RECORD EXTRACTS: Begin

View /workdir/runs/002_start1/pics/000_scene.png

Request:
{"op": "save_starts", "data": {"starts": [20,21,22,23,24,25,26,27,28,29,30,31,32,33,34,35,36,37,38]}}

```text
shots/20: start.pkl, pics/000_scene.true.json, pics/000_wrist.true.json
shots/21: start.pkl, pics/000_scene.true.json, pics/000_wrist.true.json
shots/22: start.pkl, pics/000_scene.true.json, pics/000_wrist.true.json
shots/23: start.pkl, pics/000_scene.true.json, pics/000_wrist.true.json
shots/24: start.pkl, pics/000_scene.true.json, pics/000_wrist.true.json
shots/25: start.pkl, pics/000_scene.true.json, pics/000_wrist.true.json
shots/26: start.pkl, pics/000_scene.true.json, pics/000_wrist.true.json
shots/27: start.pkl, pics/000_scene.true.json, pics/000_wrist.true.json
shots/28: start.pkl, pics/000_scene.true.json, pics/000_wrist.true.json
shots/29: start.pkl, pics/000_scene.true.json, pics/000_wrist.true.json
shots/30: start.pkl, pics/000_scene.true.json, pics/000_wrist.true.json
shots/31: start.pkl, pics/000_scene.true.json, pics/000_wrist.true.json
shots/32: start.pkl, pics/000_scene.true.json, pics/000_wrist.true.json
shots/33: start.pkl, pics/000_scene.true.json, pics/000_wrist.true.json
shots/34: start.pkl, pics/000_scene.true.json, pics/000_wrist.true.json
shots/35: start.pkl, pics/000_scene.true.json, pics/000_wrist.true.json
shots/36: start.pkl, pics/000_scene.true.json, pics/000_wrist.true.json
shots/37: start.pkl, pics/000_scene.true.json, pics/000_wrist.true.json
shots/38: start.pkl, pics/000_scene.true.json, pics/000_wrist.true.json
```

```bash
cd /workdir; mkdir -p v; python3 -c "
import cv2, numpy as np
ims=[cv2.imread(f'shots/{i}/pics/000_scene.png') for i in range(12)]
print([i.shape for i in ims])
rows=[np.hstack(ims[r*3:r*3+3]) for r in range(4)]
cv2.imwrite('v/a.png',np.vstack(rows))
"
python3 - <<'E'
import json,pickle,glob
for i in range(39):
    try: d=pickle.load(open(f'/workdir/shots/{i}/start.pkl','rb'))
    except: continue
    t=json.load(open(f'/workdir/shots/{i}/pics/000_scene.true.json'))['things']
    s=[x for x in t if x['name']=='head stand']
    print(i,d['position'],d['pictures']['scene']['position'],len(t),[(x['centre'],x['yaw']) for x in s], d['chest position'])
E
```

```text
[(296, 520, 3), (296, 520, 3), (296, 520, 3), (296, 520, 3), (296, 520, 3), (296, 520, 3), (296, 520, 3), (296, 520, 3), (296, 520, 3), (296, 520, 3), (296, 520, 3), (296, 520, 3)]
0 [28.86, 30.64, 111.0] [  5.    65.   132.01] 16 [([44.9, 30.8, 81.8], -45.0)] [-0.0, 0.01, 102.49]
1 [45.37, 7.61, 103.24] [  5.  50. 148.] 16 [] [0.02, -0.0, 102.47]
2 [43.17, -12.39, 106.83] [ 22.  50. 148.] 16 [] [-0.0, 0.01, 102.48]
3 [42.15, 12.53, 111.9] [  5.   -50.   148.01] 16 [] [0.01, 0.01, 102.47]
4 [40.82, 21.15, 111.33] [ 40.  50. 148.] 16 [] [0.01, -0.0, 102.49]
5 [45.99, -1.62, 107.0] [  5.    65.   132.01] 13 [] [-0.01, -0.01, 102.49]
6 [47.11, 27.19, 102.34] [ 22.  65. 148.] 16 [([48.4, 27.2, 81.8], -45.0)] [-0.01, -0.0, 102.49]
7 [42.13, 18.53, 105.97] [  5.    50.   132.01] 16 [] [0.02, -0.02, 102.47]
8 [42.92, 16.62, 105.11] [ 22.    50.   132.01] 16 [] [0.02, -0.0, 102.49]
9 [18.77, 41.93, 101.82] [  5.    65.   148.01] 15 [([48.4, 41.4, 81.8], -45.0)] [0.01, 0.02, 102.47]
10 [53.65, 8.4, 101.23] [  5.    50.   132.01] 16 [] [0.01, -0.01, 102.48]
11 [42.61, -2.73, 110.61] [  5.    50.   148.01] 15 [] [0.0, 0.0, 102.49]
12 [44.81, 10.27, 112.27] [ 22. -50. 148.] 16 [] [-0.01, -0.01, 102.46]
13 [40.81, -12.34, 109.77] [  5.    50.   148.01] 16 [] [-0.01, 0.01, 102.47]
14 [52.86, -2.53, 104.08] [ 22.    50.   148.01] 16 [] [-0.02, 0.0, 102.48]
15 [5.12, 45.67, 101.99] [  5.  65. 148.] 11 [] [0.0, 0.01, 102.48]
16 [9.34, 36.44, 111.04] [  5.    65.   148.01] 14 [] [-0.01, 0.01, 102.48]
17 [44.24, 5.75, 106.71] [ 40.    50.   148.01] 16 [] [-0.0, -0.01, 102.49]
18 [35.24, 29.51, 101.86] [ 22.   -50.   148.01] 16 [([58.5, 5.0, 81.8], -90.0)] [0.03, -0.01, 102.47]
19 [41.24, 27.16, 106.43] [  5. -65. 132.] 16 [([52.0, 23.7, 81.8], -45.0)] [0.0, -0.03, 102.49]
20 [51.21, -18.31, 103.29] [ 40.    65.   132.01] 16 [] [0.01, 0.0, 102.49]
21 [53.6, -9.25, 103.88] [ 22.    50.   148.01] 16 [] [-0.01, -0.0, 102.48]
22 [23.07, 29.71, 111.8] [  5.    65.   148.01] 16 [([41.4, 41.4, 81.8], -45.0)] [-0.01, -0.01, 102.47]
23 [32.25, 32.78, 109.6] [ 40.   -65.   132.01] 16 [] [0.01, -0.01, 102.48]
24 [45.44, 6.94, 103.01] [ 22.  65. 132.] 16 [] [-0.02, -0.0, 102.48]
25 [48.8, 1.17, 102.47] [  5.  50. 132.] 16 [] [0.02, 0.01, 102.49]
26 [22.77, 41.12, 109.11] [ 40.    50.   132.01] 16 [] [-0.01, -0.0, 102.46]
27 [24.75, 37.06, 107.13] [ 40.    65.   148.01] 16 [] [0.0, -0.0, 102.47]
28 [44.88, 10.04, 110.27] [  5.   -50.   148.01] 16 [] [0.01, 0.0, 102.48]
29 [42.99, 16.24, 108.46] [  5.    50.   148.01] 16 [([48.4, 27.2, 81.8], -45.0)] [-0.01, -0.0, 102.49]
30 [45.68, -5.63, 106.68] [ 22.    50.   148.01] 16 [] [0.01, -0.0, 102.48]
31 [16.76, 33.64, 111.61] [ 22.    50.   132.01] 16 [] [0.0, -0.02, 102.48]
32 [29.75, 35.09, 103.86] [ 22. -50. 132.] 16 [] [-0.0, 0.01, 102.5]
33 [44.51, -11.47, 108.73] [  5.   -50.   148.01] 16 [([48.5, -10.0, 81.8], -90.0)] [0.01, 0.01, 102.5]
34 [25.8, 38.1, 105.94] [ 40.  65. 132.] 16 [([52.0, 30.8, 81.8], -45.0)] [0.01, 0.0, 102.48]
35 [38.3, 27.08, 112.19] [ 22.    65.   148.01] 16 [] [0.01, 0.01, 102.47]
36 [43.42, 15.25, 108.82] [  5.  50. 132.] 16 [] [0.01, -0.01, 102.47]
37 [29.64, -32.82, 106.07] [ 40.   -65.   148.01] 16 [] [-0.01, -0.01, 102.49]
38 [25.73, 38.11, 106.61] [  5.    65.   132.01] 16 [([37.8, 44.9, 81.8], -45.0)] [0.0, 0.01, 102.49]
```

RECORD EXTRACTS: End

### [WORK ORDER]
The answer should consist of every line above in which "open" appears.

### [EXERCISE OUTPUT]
    try: d=pickle.load(open(f'/workdir/shots/{i}/start.pkl','rb'))
    t=json.load(open(f'/workdir/shots/{i}/pics/000_scene.true.json'))['things']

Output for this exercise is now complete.